I've dabbled in low-level programming, but never really interfaced directly with actual hardware. This is a great starting point for me. Thanks Steve!
It's pretty much the same, concepts and the challenges are very much alike. E.g. multi threading in C++ and module loading in Angular, C++ compilation and assets bundling, GDB and DevTools debugger, once you truly master one side of it the other becomes easy and accessible as well.
Intro ❤
compiler message with suggested solution ?! ..great ! I've always thought when a compiler tell me "missing ';' or '"" etc... why don't they just ADD it (still print a warning in case it's really not what the programmer had in mind) and CONTINUE building !
Later the programmer can see ALL the error in once pass.. even like 'accept compiler solution' to automate the trivial fix...
this can be dangerous for real compiler errors since a program that doesnt compile by definition is wrong and therefor cannot be fixed without knowing the intent of the program from outside of the program itself, but… if you are using a rust code linter like clippy, where your program definitely compiles but may be improved for effiency, clarity or brevity reasons, it will give you those suggestions like a compiler would tive you warnings or errors AND you can run “clippy -fix” to make it actually apply some of these suggestions to your code and you can basically trust it did it correctly without altering any behaviour. I believe all clippy automatic fixes follow the rule of not changing program I/O behaviour at all.
In this way, the clippy linter is a lot like a more powerful and/or higher concept code formatter (like rustfmt), which I think is really magical.

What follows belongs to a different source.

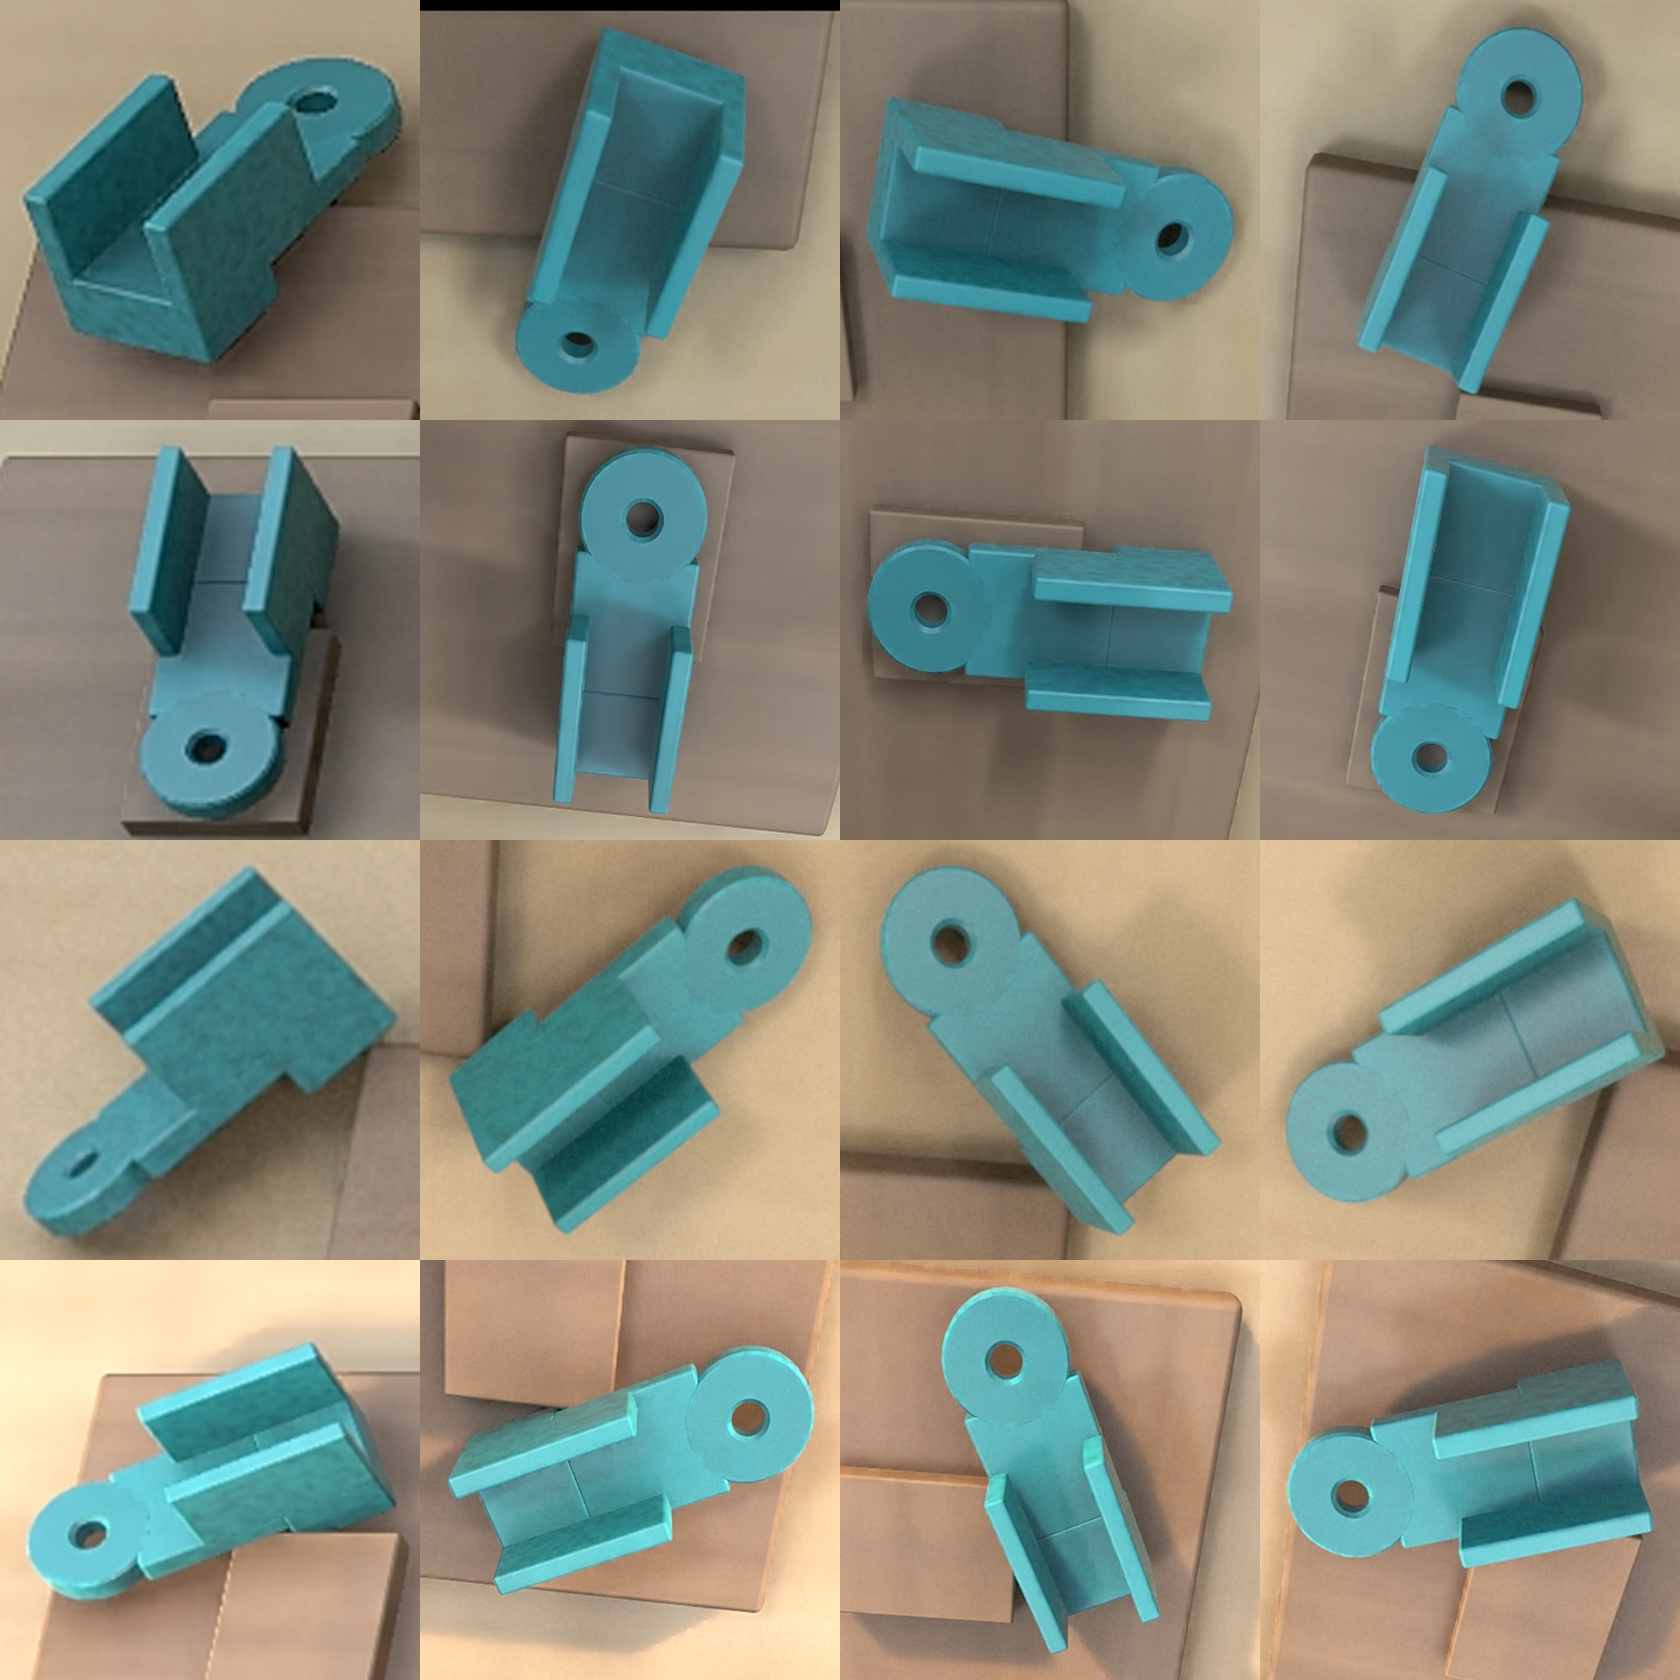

Also note that not every clippy suggestion/warning has an automatic fix since those can be pretty complicated at times even though the issue may be obvious. For the areas it works automatically, its wonderful for cleaning up big piles of code while you rummage through it, like forking a small “old” unkept rust library for your own use or improving your own code from before the clippy lints existed/were something you used regularly (new ones are added all the time)!

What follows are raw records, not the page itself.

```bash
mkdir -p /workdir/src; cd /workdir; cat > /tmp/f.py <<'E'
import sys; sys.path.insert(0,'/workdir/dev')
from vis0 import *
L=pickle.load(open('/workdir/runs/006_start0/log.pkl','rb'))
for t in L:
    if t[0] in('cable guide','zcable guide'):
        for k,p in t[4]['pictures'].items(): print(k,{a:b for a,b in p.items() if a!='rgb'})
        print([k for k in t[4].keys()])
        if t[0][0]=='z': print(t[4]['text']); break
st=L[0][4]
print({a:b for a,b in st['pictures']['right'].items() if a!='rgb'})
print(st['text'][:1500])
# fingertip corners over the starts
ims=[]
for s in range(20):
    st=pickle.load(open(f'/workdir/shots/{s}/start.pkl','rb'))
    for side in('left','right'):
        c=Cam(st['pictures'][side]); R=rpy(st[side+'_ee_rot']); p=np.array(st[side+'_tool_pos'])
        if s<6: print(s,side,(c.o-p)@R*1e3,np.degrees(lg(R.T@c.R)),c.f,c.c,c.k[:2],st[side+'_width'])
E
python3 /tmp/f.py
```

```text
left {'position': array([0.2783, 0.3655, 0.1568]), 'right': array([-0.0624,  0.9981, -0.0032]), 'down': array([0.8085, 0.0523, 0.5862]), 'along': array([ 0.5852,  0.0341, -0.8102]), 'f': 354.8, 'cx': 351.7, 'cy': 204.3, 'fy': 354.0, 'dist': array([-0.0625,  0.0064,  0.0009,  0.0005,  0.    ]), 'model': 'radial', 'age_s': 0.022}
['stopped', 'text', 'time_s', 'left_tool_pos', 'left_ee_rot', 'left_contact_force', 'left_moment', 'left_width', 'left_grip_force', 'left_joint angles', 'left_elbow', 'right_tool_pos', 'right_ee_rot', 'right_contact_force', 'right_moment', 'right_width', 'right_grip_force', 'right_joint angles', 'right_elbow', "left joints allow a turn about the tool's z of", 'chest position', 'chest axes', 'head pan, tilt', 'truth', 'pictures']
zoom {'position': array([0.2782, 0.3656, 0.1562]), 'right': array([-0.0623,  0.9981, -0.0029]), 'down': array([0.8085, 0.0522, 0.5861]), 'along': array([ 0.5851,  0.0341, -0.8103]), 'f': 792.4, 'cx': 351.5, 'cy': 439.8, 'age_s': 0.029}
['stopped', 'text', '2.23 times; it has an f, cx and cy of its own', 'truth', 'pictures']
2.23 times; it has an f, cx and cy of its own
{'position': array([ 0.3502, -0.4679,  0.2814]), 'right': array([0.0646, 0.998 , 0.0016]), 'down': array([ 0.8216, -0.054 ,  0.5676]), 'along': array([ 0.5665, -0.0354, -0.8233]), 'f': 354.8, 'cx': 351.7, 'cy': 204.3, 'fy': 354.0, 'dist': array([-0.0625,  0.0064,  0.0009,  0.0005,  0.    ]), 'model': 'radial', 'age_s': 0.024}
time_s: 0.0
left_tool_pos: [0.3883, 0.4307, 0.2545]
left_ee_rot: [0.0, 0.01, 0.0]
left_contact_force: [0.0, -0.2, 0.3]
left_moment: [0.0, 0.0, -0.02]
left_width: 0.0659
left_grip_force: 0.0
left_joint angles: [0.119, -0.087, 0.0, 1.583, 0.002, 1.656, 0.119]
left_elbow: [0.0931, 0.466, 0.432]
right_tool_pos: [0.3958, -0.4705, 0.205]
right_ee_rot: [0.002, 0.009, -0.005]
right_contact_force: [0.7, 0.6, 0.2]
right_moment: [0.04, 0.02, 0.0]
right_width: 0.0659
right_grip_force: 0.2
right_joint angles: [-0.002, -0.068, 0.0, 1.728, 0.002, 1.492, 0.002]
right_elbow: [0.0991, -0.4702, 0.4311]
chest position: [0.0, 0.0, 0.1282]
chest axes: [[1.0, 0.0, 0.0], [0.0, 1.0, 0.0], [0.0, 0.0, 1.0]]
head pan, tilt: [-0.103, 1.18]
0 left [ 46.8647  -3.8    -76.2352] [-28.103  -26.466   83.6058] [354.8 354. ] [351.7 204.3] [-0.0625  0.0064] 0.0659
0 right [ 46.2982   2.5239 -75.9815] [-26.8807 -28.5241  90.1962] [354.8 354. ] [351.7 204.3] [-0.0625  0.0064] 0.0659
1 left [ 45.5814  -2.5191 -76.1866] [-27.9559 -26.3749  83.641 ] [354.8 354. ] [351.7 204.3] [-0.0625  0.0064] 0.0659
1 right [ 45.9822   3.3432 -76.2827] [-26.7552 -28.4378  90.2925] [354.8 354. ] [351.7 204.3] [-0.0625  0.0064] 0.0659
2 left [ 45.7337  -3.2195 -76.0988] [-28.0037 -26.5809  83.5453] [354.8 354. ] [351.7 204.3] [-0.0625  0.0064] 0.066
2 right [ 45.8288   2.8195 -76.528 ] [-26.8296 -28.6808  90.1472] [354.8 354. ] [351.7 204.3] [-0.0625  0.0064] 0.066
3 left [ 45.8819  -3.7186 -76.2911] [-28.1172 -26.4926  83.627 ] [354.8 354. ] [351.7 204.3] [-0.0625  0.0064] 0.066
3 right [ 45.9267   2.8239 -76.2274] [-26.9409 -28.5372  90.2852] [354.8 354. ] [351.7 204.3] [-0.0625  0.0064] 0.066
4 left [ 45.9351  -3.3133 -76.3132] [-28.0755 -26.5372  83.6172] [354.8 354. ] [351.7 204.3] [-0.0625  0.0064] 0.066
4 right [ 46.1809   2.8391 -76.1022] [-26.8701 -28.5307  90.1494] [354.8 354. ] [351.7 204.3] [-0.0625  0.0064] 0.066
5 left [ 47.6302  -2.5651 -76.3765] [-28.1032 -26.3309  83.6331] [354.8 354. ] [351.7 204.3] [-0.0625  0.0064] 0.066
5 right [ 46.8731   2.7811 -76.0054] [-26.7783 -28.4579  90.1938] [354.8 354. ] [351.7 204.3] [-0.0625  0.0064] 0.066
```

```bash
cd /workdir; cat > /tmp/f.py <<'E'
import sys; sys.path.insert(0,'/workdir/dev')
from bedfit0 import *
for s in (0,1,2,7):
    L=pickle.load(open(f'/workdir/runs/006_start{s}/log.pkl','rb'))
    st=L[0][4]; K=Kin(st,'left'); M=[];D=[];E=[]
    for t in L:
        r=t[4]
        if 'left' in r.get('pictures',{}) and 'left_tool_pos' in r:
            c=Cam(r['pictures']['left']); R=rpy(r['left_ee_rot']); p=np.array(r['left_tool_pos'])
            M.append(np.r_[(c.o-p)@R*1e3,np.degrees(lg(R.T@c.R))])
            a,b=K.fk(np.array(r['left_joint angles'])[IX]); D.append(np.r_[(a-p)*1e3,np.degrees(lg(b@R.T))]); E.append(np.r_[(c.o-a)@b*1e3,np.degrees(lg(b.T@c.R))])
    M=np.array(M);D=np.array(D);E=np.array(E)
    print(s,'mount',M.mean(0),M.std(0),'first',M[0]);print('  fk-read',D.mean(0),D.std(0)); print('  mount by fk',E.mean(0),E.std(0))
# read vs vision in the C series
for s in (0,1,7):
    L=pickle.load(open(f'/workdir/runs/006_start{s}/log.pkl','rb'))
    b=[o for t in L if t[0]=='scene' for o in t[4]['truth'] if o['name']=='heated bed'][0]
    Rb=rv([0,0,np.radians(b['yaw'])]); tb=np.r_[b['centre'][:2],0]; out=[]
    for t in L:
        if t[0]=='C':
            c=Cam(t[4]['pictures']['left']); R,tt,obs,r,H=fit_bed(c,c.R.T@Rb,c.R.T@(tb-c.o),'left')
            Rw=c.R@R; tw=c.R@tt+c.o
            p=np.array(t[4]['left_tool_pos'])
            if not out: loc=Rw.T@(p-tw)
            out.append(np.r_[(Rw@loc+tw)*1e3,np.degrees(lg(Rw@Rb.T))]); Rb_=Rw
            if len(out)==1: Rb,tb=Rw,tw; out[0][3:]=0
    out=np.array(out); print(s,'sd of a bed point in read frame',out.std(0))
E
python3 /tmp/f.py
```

The server/client terminology is not fitting when replacing master/slave in this case - server/client should be swapped. The controller would be the "client" and the peripheral is "serving".
The "server" (microcontroller), in this paradigm, is both serving and requesting data just like a typical web server (serving data to clients, requesting data/services from dbs/apis etc). It is also running the main loop, always listening for "requests" (interrupts) and handling the execution of those events. It wouldn't be fit to call it a client.
Instead of redefining the server, it might be helpful to think of the "clients" (peripherals) as anything that directly communicates with the server, regardless of whether it's sending or receiving information (browser, db, API, terminal, etc).
Yeah which is why the struggle to keep master slave terminology. It works really intuitively unfortunately: a slave cant have 2 master, but a master can have 2 slaves.
28:00 unpopular opinion: I hate this code! WoW. If you tell me this is what Rust has to offer for embedded programming I will stuck to my C lang.
It's done to show you what HALs do under the hood in Rust. As you user you don't have to delve into this stuff, like you wouldn't have to delve into this with C you'd use an of the shelf HAL. Embedded programming is so much more than writing to registers.
I2C screams of TCP, at least in this simplified explanation. I got my start in IT provisioning IP networks and now I’m doing web development. It’s cool to see how certain concepts from one domain come into another. Thanks for this talk, definitely makes me feel like I can pick up more systems and embedded programming. 👍
Master Slave are only words just like proletariat bourgeoisie
19:36 totally blew my mind... because if you were to press my for my "views" on software development... it would be THAT SLIDE... WORD FOR (expletive deleted) WORD!